Miasnikov, Aleksandr Federovich
Miasnikov, Aleksandr Federovich
(pseudonym of A. F. Miasnikian; another pseudonym, Martuni). Born Jan. 28 (Feb. 9), 1886, in Nakhichevan’-na-Donu, near Rostov-on-Don; died Mar. 22, 1925. Soviet state and party figure and man of letters. Member of the Communist Party from 1906.
The son of a small merchant, Miasnikov graduated from the law faculty of Moscow University in 1911. As a Gymnasium student in Nakhichevan’ and later in Moscow he was active in clandestine groups from 1901, joining the revolutionary movement in 1904. In 1906 he was arrested and exiled to Baku, where he continued to work for the revolutionary cause. Between 1912 and 1914, Miasnikov was an assistant to an attorney at law in Moscow and engaged in literary and propaganda activity. Drafted into the army in 1914, he conducted revolutionary propaganda among the soldiers. After the February Revolution of 1917 he became a member of the frontline committee of the Western Front and was one of the organizers and editors of the Bolshevik newspaper Zvezda (Star) in Minsk. Miasnikov was a delegate to the Sixth Congress of the RSDLP (Bolshevik), where he gave a report on the situation at the Western Front. In September 1917 he became chairman of the Northwestern Regional Committee of the RSDLP(B), and in October he joined the Military Revolutionary Committee of the Western Region. At the congress of deputies from the armies of the Western Front, held in November 1917, Miasnikov was elected front commander and for a time served as supreme commander. In the spring of 1918 he was commander of the Volga Front against the White Czechs. In early 1919 he was made chairman of the Central Executive Committee of Byelorussia and chairman of the Central Bureau of the Byelorussian Communist Party (Bolshevik).
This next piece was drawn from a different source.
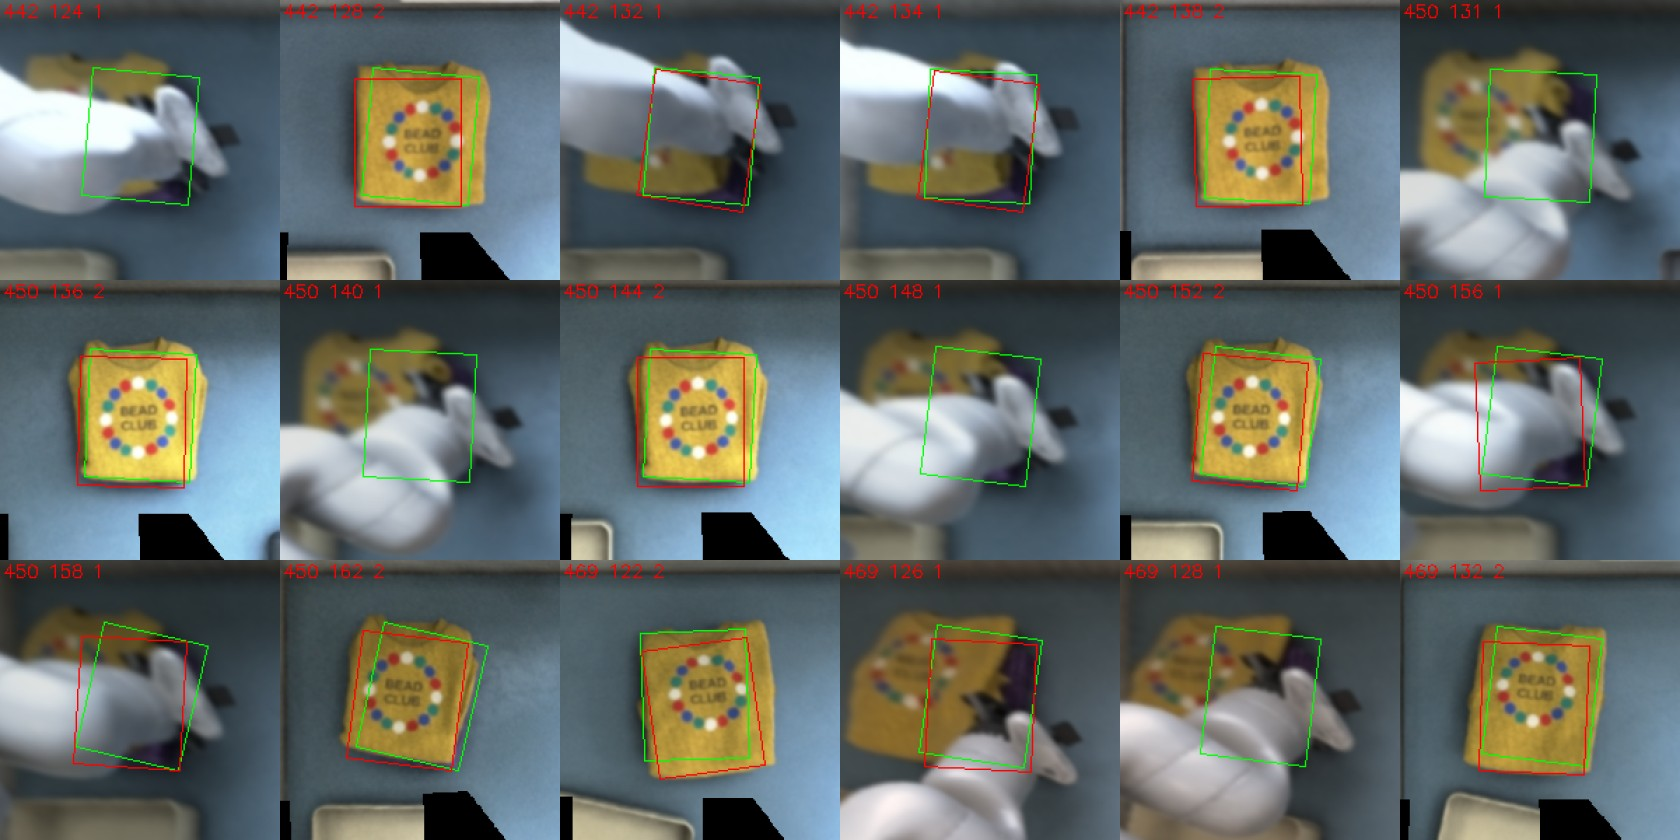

From 1919 to 1921 he was a military organizer attached to the Moscow Committee of the RCP (Bolshevik) and later secretary of the Moscow Committee. In 1920 he was appointed chief of the Political Directorate of the Western Front.
In 1921, Miasnikov became chairman of the Council of People’s Commissars and people’s commissar for military affairs of the Armenian SSR, concurrently serving as deputy chairman of the Council of People’s Commissars of the Transcaucasian Socialist Federated Soviet Republic. He was also a member of the Caucasian Bureau of the Central Committee of the RCP(B). In 1922 he became chairman of the Union Council of the Transcaucasian soviet republic and later first secretary of the Transcaucasian Krai Committee of the RCP(B). While holding these positions, Miasnikov was editor of the newspaper Zaria Vostoka (Dawn of the East), a member of the Military Revolutionary Council of the USSR, and a member of the Presidium of the Central Executive Committee of the USSR. He was elected a candidate member of the Central Committee of the RCP(B) at the Twelfth and Thirteenth Congresses.
Miasnikov wrote a number of works on the theory of Marxism-Leninism, the history of the revolutionary movement, and Armenian literature. In 1906 he began writing theater reviews. His article “Mikael Nalbandian” (1910) was the first Marxist study of the Armenian revolutionary democrat. Miasnikov also wrote pamphlets on such classics of Armenian poetry as I. Ioannisian, A. Tsaturian, and O. Tumanian. Consistently defending the Leninist principle of party-mindedness (partiinost’) in literature, Miasnikov sharply criticized apolitical and nonideological approaches to literature and the bourgeois theory of “art for art’s sake” in his articles “Philanthropy and Its Lackeys” (1912), “Awakening” (1914), and “Iu. Aikhenval’d’s Poets and Poetesses” (1922). He died in an airplane crash and was buried in Tbilisi.
WORKS
Izbr. proizv. Yerevan, 1965. (Translated from Armenian).REFERENCES
Mnatsakanian, A. N. A. Miasnikov, Yerevan, 1957.Salin, L. “Zhizn’, otdannaia narodu.” In Soldaty partit. Moscow, 1971.